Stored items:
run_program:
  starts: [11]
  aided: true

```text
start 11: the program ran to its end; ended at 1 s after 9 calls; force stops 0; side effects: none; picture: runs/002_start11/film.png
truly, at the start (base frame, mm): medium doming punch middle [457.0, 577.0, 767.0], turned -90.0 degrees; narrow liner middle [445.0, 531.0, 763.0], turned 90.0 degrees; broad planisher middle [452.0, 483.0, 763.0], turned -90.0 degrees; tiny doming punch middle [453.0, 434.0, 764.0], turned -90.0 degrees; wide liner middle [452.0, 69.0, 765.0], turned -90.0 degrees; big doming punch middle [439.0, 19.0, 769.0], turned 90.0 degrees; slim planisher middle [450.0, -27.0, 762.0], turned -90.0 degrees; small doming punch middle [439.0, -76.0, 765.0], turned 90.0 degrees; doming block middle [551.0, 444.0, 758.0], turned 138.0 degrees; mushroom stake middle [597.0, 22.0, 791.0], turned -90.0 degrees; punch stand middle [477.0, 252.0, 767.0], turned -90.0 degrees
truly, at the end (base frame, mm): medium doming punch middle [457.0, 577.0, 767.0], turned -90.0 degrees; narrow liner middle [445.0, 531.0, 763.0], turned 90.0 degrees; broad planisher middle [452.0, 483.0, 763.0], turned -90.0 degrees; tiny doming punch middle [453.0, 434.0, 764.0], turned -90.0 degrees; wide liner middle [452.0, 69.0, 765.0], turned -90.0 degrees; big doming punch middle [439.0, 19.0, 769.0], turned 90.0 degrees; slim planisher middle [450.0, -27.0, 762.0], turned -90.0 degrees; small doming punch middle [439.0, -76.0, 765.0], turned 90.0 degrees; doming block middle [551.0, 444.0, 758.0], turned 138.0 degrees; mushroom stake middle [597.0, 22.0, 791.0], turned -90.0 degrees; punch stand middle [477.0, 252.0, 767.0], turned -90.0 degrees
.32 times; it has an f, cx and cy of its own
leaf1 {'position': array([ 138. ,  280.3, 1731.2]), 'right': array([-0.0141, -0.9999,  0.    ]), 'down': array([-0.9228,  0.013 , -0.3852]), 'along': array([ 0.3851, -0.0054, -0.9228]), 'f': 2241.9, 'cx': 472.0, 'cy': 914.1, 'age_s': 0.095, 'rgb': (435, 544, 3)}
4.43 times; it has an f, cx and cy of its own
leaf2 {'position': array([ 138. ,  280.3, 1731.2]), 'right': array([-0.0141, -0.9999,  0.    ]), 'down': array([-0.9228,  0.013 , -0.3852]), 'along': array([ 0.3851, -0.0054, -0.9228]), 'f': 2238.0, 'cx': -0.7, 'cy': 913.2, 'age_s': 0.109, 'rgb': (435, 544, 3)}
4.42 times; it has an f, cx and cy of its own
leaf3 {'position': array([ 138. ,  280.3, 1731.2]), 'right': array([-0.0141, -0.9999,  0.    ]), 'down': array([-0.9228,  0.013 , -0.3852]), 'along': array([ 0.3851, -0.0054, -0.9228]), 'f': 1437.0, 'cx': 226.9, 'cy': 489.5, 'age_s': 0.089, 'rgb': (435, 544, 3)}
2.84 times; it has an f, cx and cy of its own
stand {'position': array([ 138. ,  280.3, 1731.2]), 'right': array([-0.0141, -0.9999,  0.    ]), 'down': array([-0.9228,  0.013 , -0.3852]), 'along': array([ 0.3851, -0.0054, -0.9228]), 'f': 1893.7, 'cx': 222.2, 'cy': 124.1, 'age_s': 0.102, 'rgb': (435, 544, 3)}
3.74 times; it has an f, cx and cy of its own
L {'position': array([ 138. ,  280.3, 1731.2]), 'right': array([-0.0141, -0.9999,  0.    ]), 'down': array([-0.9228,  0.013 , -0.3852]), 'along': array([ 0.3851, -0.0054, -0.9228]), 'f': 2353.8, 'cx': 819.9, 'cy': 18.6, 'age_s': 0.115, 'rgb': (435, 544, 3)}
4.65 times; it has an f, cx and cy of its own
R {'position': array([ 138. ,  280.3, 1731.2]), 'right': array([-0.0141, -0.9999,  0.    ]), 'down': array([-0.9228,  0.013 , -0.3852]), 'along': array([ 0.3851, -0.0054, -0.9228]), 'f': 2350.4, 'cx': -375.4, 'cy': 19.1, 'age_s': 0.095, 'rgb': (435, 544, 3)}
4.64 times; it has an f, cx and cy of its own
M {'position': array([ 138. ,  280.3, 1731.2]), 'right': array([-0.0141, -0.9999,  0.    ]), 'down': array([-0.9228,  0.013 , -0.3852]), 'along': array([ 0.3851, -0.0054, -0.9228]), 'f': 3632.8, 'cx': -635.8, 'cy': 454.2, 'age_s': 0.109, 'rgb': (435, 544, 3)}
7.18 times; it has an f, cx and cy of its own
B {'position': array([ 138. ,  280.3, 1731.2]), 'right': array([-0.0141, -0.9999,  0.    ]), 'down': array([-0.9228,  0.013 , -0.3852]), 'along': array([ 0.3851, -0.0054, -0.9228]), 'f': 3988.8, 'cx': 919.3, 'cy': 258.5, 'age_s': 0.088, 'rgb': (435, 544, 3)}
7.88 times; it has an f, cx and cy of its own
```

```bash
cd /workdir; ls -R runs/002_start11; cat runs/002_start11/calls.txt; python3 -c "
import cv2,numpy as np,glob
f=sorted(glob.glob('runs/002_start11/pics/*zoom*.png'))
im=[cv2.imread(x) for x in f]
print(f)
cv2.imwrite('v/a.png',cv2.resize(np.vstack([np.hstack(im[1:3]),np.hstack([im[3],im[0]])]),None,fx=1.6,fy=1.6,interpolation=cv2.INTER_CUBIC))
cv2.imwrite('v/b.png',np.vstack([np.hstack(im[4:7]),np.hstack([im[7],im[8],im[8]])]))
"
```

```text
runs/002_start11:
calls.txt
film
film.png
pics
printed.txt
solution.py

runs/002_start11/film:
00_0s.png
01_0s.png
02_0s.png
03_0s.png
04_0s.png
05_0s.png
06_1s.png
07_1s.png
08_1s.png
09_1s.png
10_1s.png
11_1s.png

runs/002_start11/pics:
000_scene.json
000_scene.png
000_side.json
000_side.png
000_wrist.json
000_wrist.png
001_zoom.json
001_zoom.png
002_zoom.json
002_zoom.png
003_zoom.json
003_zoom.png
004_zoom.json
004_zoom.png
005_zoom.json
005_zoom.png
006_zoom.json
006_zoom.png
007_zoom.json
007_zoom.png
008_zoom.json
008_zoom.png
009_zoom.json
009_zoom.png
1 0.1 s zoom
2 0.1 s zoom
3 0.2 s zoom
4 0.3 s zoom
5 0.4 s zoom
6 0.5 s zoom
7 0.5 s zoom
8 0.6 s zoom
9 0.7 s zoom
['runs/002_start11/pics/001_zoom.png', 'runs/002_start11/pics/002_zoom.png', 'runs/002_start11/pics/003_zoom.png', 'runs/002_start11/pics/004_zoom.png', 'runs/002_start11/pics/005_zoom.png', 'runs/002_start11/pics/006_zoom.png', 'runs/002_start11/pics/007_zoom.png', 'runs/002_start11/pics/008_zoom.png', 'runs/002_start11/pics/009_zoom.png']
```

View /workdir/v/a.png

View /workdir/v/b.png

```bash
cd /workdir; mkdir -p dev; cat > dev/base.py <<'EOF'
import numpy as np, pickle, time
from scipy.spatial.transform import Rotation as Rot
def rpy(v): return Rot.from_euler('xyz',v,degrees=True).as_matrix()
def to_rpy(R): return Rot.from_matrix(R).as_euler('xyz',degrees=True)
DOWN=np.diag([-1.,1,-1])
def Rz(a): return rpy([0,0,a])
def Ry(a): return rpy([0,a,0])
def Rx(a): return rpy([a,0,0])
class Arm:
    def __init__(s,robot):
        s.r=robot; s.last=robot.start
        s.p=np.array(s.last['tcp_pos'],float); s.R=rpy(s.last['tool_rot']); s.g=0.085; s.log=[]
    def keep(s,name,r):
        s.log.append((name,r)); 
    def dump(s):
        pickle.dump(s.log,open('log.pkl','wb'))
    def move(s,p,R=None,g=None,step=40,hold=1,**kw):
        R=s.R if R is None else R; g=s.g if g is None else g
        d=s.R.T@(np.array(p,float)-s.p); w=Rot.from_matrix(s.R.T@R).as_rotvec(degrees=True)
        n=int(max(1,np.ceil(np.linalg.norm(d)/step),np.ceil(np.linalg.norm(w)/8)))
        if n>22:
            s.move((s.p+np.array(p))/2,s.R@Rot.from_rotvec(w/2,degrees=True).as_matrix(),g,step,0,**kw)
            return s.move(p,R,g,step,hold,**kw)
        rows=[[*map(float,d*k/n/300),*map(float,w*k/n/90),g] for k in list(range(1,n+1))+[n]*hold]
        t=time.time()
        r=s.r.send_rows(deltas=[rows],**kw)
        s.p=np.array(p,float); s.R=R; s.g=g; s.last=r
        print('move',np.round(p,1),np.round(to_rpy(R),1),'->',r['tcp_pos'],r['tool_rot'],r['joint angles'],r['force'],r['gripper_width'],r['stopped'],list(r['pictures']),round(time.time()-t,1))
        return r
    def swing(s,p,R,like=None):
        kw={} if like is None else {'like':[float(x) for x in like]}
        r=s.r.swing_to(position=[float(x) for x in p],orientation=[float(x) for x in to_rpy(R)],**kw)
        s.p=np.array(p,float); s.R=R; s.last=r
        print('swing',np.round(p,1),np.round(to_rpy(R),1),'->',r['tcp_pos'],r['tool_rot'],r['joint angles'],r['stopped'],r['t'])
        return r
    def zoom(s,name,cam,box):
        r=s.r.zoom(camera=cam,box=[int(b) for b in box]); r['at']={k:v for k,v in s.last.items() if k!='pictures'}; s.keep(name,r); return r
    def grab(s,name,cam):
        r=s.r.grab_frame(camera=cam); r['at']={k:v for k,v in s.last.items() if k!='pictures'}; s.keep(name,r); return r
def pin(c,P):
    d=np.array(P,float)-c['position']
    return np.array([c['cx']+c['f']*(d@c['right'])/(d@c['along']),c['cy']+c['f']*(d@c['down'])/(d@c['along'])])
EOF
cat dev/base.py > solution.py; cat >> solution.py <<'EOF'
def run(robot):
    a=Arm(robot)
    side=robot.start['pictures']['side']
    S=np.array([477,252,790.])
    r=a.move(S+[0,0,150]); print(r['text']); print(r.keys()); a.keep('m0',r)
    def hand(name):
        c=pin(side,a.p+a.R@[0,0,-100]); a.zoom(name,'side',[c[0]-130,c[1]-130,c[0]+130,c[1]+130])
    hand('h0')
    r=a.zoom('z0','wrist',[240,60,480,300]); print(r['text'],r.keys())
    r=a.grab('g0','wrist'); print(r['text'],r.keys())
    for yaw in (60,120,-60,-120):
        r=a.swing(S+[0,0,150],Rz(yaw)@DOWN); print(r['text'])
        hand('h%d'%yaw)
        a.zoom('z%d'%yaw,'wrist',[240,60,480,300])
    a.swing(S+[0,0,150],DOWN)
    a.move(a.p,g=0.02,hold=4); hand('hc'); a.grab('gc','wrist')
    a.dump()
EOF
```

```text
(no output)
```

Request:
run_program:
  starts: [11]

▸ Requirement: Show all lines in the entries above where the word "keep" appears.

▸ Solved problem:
    def keep(s,name,r):
        r=s.r.zoom(camera=cam,box=[int(b) for b in box]); r['at']={k:v for k,v in s.last.items() if k!='pictures'}; s.keep(name,r); return r
        r=s.r.grab_frame(camera=cam); r['at']={k:v for k,v in s.last.items() if k!='pictures'}; s.keep(name,r); return r
    r=a.move(S+[0,0,150]); print(r['text']); print(r.keys()); a.keep('m0',r)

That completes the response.